I ask him: How can we go on reading
and make sense out of what we read? —
How can they write and believe what they’re writing,
the young ones across the street,
while you go on pouring grape into ORANGE
and orange into the one marked GRAPE — ?
. . .
He looks at the two machines and he smiles
and he shrugs and smiles and pours again.
It could be violence and nonviolence
it could be white and black women and men
it could be war and peace or any
binary system, love and hate, enemy, friend.
Yes and no, be and not-be, what we do and what we don’t do.
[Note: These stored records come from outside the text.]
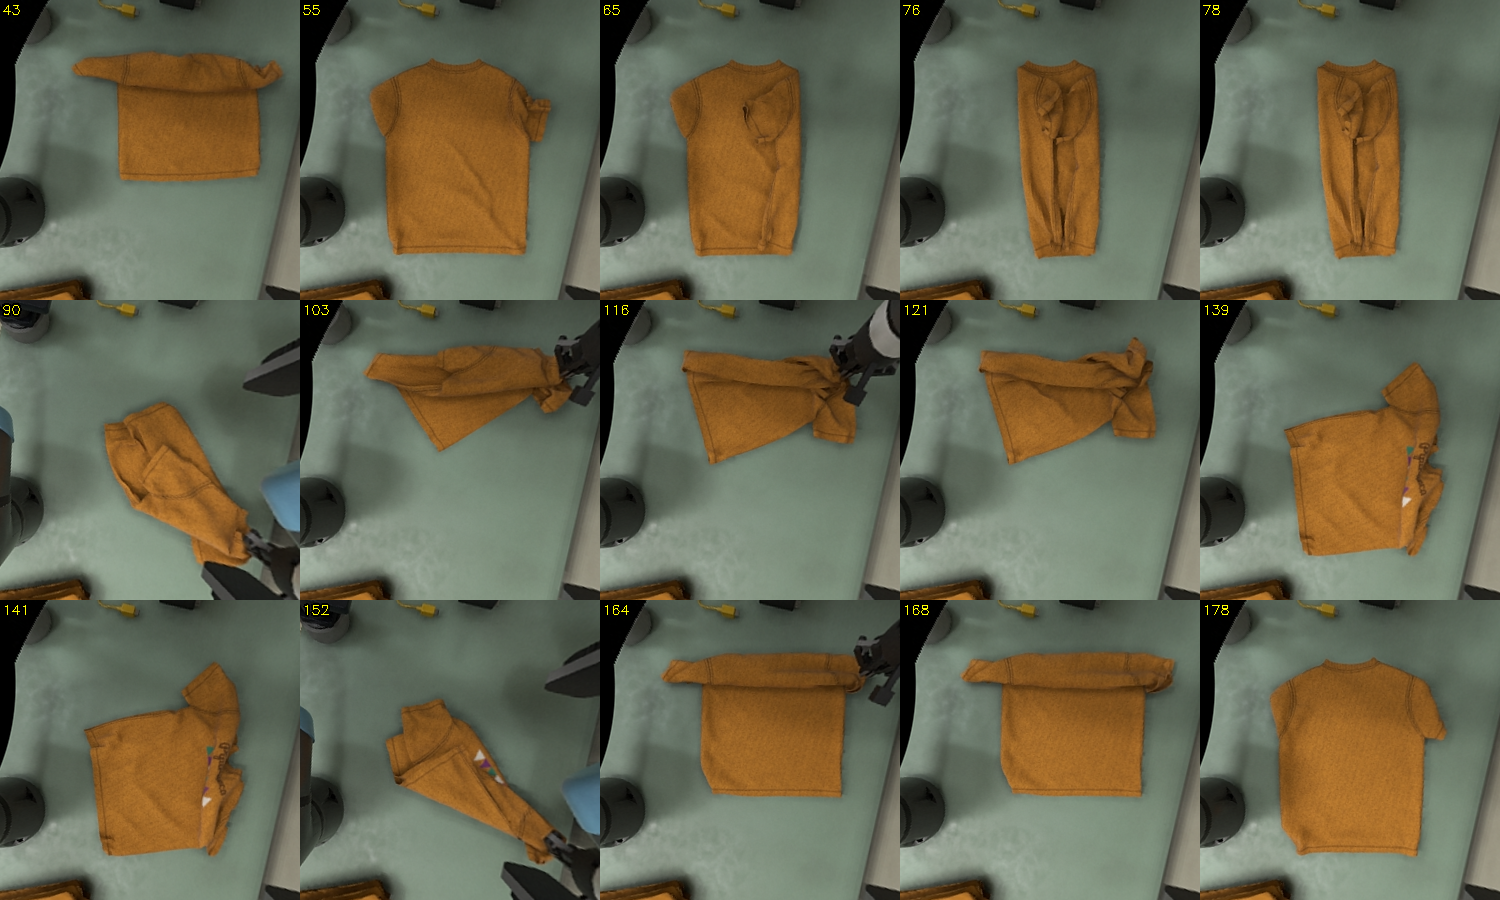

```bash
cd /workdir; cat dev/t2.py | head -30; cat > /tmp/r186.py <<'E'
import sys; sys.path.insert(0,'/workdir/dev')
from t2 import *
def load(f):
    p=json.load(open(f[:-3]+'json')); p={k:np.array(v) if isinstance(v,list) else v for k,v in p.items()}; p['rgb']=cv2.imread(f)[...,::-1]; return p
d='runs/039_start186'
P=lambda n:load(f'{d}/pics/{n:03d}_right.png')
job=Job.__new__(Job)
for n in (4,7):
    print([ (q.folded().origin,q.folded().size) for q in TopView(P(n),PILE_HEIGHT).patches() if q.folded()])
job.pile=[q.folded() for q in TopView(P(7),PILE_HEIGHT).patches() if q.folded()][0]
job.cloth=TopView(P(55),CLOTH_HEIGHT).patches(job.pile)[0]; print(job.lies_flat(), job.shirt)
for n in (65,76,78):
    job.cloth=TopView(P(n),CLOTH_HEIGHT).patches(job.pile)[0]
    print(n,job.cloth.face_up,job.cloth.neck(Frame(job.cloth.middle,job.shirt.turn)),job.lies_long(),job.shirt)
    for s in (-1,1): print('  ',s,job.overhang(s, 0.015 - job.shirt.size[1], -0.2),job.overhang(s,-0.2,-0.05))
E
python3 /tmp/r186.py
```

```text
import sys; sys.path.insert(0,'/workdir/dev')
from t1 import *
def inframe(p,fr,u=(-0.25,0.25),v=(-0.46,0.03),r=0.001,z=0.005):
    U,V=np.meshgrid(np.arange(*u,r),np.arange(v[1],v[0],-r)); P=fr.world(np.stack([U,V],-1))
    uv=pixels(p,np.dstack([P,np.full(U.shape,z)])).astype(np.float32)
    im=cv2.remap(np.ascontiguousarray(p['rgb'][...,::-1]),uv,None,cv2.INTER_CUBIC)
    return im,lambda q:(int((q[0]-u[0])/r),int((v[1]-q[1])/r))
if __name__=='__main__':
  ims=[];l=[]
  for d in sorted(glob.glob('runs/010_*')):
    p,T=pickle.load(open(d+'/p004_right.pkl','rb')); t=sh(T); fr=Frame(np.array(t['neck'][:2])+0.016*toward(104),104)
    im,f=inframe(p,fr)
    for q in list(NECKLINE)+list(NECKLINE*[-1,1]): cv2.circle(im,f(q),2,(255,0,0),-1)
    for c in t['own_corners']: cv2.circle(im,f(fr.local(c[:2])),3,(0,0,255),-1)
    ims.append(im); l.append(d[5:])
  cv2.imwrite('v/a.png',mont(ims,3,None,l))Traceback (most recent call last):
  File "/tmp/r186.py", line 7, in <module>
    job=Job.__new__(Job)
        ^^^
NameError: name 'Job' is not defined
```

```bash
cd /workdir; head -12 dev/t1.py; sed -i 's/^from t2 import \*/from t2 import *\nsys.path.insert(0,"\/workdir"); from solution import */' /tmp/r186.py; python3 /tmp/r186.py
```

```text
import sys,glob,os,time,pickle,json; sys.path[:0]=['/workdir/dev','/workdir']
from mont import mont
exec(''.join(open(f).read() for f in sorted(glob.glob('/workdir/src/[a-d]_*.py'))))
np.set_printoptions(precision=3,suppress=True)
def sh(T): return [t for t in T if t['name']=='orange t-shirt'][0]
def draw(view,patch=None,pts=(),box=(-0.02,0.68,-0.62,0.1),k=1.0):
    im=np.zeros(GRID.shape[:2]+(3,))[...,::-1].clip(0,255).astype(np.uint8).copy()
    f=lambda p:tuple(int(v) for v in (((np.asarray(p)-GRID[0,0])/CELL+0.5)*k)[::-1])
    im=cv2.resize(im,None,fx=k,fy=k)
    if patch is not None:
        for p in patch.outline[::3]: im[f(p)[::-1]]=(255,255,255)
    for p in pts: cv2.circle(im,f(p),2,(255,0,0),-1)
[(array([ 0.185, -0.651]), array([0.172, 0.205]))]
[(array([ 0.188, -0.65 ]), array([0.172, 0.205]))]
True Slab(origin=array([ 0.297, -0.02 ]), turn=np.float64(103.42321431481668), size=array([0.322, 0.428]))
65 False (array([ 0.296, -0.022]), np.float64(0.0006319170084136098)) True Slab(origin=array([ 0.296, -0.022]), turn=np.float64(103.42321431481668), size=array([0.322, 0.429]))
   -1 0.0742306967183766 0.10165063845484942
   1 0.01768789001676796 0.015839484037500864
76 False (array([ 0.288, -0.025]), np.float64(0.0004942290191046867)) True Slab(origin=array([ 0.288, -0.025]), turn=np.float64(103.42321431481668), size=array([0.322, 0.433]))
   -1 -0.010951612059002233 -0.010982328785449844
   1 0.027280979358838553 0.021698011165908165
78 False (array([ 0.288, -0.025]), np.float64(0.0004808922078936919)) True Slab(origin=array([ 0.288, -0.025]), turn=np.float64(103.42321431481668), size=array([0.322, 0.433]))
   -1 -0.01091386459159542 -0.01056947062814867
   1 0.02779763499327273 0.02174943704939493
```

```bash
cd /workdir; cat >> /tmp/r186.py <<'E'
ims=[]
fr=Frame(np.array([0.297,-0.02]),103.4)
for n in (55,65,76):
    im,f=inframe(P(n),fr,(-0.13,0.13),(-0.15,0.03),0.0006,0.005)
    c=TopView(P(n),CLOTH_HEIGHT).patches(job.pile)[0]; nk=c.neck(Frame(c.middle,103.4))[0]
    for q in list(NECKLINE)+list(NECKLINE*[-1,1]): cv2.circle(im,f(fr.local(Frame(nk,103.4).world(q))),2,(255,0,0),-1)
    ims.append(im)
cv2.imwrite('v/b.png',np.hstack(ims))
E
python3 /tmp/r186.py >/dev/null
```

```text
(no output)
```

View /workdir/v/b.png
On a corner in East Harlem
garbage, reading, a deep smile, rape,
forgetfulness, a hot street of murder,
misery, withered hope,
a man keeps pouring grape into ORANGE
and orange into the one marked GRAPE,
pouring orange into GRAPE and grape into ORANGE forever.
here is the whole poem
After you finish your work
after you do your day
after you’ve read your reading
after you’ve written your say —
you go down the street to the hot dog stand,
one block down and across the way.
On a blistering afternoon in East Harlem in the twentieth century.
. . .
Frankfurters, frankfurters sizzle on the steel
where the hot-dog-man leans —
nothing else on the counter
but the usual two machines,
the grape one, empty, and the orange one, empty,
I face him in between.
A black boy comes along, looks at the hot dogs, goes on walking.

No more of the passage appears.